PMII ber-NU Sejak Dari Bawah!

Opini58 Dilihat

Oleh : Rahmat Demta Alfarabi (Kader PMII Kota Bengkulu)

OPINI: Pergerakan Mahasiswa Islam Indonesia (PMII) lahir pada 17 April 1960, berawal dari keinginan Mahasiswa Nahdlatul Ulama (NU) untuk memiliki wadah belajar dan berakivitas sendiri, sehingga terpisah dari Ikatan Pelajar Nahdlatul Ulama (IPNU). Restu dari Ketua Umum PBNU dan para kyai menjadi penanda awal PMII sebagai bagian tak terpisahkan dari keluarga Nahdlatul Ulama.

Esensi PMII adalah tempat belajar dan mengamalkan ilmu, sesuai dengan tujuan PMII,  terbentuknya pribadi muslim Indonesia yang bertakwa kepada Aallah Swt, berbudi luhur, berilmu, cakap, dan bertanggung jawab dalam mengamalkan ilmunya, serta berkomitmen memperjuangkan cita-cita kemerdekaan Indonesia.

Meskipun pada tahun 1972 PMII memutuskan independensi struktural dari NU untuk kedewasaan dan kedinamisan organisasi, serta agar bisa bergabung dengan kelompok Cipayung, ikatan nilai-nilai Ahlussunnah Wal Jama’ah (Aswaja) tetap mengakar kuat. Independensi ini bukan berarti melepaskan diri sepenuhnya, melainkan menegaskan bahwa ideologi Aswaja di NU dan PMII adalah sama, mencakup akidah, fikih, tasawuf, serta prinsip-prinsip seperti tawasuth (moderat), tasamuh (toleran), tawazun (seimbang), ta’adul (adil), dan amar ma’ruf nahi munkar. Nilai-nilai Aswaja ini diajarkan dan diimplementasikan secara fundamental dalam PMII.

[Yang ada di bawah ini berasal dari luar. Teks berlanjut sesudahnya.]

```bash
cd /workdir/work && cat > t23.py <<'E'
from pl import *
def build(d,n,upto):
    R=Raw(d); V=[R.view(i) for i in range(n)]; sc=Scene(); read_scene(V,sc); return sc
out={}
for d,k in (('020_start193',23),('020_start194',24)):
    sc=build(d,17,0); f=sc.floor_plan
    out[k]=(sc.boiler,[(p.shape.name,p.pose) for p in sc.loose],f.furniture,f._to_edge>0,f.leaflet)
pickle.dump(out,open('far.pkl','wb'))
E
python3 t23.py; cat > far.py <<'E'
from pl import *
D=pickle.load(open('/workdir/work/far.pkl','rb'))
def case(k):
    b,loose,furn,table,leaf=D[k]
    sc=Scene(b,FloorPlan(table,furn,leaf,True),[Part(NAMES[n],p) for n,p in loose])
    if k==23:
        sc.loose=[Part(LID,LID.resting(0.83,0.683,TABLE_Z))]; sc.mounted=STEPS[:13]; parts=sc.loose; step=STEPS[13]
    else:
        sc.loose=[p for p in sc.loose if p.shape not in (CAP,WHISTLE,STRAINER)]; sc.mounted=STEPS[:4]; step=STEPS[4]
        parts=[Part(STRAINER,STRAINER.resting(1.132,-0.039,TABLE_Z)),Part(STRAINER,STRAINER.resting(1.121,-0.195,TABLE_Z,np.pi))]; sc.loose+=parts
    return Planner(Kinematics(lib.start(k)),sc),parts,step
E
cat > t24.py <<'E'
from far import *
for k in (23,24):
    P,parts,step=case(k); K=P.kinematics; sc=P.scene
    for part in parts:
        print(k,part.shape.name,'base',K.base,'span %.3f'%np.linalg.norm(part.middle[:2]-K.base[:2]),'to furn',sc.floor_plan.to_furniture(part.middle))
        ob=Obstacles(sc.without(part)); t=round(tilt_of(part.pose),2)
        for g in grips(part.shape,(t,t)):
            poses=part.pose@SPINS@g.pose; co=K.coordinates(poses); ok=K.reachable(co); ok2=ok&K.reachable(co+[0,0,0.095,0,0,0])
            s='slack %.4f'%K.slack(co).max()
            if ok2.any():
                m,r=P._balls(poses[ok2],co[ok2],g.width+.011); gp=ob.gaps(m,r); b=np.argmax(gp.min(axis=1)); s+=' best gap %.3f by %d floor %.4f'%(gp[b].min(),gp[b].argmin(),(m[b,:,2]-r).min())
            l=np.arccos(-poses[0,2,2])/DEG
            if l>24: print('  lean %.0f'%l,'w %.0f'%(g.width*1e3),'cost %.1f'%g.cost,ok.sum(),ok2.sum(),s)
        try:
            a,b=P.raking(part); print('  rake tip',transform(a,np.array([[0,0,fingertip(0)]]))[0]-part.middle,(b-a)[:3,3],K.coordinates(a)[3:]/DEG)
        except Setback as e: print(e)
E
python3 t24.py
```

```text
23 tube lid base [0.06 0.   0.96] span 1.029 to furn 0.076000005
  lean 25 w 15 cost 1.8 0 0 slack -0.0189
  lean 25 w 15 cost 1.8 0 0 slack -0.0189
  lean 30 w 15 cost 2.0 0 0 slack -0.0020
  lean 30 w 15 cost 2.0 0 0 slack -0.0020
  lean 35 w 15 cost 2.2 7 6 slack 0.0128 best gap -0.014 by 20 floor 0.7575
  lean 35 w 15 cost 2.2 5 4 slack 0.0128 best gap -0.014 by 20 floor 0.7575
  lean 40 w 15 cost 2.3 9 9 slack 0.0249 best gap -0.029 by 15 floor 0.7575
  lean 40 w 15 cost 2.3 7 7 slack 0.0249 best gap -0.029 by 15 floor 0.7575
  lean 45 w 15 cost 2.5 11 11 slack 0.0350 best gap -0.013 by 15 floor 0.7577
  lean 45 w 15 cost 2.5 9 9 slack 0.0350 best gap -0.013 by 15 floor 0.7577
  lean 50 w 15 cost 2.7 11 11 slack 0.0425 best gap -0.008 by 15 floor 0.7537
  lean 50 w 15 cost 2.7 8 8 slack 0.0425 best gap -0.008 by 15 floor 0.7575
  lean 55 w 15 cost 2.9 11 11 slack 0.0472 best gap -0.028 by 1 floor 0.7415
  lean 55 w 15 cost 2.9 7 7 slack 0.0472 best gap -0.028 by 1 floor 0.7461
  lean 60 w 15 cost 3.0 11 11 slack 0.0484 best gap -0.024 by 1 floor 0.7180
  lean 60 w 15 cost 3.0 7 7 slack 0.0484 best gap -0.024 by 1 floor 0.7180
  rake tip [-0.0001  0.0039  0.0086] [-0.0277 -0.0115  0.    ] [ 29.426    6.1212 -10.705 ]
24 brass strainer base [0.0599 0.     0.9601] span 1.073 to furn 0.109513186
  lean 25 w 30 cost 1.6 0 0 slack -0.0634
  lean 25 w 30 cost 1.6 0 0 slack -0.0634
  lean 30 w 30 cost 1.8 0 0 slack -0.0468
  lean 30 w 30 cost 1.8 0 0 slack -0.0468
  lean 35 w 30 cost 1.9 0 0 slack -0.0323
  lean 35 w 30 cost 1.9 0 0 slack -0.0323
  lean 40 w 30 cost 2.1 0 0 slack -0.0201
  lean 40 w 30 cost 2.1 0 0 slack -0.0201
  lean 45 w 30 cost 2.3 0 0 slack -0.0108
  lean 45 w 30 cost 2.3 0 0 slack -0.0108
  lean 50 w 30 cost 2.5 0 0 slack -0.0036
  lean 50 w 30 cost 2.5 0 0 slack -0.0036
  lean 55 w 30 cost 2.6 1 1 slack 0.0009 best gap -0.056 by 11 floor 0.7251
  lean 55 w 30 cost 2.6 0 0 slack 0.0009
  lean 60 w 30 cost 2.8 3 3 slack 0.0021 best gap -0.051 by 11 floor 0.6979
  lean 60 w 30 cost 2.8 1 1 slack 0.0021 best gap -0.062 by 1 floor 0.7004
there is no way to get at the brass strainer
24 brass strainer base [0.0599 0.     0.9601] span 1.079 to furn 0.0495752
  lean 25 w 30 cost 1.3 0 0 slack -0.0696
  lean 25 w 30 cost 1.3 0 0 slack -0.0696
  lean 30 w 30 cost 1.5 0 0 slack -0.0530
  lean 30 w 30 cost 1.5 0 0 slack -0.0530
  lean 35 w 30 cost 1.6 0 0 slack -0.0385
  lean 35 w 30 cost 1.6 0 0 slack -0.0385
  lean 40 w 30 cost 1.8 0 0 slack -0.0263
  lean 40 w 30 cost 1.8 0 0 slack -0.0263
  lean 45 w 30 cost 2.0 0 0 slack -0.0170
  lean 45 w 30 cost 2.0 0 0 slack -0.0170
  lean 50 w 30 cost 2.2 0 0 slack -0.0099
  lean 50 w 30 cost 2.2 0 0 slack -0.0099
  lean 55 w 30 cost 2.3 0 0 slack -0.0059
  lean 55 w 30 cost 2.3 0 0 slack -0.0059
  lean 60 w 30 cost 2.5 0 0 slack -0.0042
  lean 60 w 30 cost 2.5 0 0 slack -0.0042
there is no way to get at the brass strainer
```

Fenomena klaim “Saya NU” dari berbagai organisasi eksternal kampus menunjukkan betapa besarnya NU saat ini. Namun, klaim tersebut seharusnya tidak hanya di mulut, melainkan dibuktikan dengan pengamalan nilai-nilai Aswaja dalam kehidupan sehari-hari. Di sinilah letak keunggulan PMII, sejak awal berproses, kader PMII sudah menginternalisasi nilai-nilai NU seperti tawasuth, tasamuh, tawazun, ta’adul, dan amar ma’ruf nahi munkar.

Kader PMII mempelajari NU “sejak dari bawah” mereka, menjadikan ajaran dan nilai-nilai tersebut tak terpisahkan dari identitas PMII. Oleh karena itu, meskipun ada kekhawatiran marginalisasi struktural di tubuh NU, sejatinya tolak ukur ke-NU-an yang hakiki adalah penerapan nilai-nilai Aswaja dalam kehidupan. Kader PMII, dengan pemahaman NU yang mendalam sejak awal, sangat mampu dan sesuai untuk membantu mengembangkan paradigma di tubuh NU ke depannya, baik di banom seperti GP Ansor,dll  maupun di struktur pengurus NU lainnya.